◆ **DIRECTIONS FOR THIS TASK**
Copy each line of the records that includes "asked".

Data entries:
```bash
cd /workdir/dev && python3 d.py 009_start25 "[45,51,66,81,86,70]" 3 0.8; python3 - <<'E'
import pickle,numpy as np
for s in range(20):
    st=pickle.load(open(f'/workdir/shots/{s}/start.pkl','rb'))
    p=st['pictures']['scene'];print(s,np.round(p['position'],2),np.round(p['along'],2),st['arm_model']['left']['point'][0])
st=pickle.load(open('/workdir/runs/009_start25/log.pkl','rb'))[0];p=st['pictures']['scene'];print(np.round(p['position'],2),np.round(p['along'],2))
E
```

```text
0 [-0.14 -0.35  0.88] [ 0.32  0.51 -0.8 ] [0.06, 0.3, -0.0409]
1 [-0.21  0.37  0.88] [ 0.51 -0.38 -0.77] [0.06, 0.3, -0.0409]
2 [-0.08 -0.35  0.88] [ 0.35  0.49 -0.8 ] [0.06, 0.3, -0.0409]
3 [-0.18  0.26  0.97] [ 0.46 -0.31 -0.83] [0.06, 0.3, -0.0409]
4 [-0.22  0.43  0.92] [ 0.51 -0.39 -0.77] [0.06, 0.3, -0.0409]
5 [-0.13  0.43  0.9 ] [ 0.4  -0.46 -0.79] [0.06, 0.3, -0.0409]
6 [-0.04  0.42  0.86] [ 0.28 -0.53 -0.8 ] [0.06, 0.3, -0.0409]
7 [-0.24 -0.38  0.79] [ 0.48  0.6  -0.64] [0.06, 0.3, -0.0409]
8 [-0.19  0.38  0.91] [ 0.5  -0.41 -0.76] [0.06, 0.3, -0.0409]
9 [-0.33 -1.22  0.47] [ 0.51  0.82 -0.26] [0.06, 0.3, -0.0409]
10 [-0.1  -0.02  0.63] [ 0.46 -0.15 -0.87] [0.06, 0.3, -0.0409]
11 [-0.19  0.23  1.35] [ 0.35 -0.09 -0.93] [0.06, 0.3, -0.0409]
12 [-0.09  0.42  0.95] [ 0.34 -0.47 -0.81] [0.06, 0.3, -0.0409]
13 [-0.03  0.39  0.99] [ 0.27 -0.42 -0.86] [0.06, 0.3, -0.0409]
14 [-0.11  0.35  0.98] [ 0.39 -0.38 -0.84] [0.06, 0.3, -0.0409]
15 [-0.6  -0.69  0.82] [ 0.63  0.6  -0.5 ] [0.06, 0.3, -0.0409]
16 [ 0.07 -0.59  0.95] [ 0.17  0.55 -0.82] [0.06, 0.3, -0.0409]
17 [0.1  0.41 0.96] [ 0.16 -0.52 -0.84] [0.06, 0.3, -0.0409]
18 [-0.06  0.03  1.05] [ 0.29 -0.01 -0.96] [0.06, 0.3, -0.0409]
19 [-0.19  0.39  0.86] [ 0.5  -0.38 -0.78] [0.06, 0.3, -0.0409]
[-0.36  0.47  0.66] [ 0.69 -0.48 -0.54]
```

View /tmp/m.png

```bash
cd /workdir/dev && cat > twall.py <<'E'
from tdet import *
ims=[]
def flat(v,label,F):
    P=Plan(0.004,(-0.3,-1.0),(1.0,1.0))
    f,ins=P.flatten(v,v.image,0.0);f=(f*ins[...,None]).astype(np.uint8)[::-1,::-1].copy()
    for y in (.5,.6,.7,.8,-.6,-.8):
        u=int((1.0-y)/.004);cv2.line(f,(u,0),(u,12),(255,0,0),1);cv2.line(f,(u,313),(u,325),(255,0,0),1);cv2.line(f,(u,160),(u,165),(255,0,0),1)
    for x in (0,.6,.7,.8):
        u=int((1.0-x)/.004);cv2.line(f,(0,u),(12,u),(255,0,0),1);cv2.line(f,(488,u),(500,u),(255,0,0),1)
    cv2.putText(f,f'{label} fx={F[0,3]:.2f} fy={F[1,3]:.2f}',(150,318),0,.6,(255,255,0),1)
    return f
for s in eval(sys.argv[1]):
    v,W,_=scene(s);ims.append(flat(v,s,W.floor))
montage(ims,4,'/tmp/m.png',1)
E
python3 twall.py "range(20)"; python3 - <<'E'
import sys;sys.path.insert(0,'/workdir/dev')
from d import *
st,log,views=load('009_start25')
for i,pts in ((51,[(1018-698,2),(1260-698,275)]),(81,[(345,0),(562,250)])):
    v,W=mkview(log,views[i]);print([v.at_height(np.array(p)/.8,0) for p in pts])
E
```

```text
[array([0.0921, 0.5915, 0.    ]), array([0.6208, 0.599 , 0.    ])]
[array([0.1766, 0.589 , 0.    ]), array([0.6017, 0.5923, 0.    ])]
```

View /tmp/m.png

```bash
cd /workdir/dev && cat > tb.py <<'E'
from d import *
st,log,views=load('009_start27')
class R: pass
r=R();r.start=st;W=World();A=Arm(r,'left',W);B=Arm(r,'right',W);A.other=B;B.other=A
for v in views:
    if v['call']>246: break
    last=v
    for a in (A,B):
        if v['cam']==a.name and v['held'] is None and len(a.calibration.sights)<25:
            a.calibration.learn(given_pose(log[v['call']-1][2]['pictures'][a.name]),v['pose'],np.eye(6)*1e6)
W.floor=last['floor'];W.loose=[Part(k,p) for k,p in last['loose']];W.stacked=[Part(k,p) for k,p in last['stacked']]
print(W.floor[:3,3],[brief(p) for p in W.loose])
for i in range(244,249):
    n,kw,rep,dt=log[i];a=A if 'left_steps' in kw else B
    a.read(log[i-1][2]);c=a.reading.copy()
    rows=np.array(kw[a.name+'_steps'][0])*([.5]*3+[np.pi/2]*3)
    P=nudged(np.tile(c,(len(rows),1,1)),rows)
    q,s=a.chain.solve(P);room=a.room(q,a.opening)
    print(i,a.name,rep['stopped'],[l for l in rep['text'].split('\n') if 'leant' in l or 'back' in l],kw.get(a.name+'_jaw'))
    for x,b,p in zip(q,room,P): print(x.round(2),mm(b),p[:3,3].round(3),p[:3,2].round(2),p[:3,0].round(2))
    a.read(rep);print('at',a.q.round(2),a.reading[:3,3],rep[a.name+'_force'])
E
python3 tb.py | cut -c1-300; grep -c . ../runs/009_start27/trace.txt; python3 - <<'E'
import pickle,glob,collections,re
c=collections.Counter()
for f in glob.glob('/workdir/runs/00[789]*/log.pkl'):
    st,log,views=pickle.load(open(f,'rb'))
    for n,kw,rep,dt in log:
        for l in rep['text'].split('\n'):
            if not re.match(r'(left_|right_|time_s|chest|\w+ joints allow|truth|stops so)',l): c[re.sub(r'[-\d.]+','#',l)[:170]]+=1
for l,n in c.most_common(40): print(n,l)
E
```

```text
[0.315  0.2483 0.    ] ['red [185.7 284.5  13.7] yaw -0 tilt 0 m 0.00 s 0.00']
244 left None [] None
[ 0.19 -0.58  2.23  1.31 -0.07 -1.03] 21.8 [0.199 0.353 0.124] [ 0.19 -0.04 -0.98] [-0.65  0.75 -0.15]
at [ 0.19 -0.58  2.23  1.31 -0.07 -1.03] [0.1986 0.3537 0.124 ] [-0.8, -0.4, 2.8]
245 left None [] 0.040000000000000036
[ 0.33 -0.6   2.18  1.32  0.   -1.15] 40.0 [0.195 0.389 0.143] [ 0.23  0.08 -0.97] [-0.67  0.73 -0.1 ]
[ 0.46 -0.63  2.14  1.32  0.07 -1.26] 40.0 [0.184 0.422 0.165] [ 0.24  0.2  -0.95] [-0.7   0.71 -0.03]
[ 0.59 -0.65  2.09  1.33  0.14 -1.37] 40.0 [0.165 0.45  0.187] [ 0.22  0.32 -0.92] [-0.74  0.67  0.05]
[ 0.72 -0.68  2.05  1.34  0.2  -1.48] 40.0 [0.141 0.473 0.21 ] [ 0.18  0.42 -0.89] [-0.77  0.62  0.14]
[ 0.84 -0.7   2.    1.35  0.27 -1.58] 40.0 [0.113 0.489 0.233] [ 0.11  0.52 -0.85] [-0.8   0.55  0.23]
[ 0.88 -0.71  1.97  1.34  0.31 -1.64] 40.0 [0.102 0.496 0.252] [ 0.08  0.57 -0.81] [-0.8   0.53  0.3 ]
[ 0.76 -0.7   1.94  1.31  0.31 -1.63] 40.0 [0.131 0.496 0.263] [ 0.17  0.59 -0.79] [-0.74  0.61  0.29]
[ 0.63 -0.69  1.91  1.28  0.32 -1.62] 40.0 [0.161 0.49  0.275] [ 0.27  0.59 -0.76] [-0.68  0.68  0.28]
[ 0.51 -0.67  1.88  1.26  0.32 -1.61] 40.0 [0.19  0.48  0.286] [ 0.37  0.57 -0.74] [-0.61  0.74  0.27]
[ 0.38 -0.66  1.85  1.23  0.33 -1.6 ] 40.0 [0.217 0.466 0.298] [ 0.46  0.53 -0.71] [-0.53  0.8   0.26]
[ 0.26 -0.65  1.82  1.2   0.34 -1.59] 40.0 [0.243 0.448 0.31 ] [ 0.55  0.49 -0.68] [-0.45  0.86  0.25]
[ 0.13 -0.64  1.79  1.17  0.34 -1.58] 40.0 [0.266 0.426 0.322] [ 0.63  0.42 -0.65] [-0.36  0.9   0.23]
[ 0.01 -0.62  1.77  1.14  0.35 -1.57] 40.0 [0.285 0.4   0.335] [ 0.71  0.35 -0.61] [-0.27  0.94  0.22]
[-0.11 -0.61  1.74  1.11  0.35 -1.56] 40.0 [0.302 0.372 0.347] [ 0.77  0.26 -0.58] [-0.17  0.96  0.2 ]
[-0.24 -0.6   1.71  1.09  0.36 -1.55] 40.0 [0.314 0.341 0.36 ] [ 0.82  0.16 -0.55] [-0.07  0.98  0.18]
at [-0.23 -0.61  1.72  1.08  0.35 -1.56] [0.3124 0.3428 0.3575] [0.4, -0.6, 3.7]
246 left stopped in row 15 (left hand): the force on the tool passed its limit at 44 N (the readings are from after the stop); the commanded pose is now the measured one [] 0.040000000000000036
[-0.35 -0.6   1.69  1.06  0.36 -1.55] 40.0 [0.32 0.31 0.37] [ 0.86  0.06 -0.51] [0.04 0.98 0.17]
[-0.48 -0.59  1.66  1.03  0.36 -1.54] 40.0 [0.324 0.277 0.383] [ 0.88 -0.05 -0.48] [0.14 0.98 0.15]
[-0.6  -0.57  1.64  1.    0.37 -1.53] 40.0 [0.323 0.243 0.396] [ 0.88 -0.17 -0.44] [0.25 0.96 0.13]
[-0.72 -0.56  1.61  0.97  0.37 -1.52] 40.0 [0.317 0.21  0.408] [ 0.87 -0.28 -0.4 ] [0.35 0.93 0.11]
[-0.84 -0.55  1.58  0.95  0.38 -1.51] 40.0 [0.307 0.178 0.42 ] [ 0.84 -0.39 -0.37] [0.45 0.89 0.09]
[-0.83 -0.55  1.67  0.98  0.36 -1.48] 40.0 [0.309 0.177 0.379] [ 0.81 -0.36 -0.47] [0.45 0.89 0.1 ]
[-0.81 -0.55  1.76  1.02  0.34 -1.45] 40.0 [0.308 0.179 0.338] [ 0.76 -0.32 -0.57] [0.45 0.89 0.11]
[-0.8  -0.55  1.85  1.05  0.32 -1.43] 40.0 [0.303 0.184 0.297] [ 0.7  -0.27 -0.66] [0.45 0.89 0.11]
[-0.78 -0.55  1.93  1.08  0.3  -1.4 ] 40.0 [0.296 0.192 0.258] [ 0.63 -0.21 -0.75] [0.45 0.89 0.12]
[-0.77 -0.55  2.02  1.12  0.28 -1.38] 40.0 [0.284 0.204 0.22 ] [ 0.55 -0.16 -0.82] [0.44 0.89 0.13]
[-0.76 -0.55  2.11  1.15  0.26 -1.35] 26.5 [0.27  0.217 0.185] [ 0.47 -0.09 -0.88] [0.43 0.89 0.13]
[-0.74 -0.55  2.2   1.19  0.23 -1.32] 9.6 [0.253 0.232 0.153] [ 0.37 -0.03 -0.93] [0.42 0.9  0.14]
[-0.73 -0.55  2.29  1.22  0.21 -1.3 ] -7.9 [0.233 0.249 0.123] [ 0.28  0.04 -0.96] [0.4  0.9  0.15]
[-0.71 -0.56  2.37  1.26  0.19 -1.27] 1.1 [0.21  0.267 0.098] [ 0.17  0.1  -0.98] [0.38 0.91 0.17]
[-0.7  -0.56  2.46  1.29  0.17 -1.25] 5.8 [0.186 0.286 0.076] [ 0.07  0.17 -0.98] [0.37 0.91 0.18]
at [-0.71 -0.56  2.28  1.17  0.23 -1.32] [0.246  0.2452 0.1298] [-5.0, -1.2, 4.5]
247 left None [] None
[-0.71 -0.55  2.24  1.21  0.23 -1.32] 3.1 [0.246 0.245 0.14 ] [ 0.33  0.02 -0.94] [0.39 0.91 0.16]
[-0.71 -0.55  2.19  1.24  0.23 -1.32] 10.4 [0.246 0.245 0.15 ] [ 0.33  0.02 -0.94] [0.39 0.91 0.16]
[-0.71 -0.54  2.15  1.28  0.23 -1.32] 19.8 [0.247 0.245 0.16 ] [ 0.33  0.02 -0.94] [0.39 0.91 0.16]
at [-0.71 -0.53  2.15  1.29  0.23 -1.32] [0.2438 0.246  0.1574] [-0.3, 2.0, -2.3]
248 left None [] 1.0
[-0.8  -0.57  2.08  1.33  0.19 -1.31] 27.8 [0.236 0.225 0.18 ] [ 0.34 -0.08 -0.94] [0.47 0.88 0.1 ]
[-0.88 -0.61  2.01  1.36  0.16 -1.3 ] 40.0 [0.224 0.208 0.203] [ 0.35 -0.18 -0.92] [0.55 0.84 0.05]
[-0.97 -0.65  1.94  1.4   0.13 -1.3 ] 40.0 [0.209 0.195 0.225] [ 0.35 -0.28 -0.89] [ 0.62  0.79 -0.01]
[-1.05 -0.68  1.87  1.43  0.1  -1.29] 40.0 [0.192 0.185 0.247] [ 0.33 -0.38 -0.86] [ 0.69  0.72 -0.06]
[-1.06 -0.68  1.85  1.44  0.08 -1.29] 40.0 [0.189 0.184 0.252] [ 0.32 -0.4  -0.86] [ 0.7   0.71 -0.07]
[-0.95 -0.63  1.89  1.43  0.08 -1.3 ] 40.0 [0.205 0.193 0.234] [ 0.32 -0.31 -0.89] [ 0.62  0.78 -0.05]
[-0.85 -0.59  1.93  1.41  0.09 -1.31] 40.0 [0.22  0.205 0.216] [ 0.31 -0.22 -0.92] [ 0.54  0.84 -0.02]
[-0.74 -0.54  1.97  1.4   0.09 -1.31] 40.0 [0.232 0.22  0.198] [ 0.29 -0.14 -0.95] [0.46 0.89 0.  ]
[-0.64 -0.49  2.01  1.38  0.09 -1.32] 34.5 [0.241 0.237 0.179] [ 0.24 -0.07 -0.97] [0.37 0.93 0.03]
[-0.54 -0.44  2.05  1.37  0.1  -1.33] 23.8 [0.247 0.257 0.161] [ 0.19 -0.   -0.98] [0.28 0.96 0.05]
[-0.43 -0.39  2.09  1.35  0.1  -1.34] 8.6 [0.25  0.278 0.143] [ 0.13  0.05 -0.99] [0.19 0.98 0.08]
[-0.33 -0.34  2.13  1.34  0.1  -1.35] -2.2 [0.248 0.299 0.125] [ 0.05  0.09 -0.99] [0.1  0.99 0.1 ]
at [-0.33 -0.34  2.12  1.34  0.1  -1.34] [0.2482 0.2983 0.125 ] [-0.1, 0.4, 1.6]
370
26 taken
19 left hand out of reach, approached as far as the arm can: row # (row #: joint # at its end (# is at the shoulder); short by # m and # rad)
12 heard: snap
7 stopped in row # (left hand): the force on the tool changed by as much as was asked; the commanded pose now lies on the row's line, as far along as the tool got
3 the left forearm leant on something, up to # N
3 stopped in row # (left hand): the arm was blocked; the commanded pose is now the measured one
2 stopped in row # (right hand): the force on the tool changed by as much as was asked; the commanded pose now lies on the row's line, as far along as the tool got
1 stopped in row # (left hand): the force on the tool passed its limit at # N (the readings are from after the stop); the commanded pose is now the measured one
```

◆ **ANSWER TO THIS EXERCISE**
7 stopped in row # (left hand): the force on the tool changed by as much as was asked; the commanded pose now lies on the row's line, as far along as the tool got
2 stopped in row # (right hand): the force on the tool changed by as much as was asked; the commanded pose now lies on the row's line, as far along as the tool got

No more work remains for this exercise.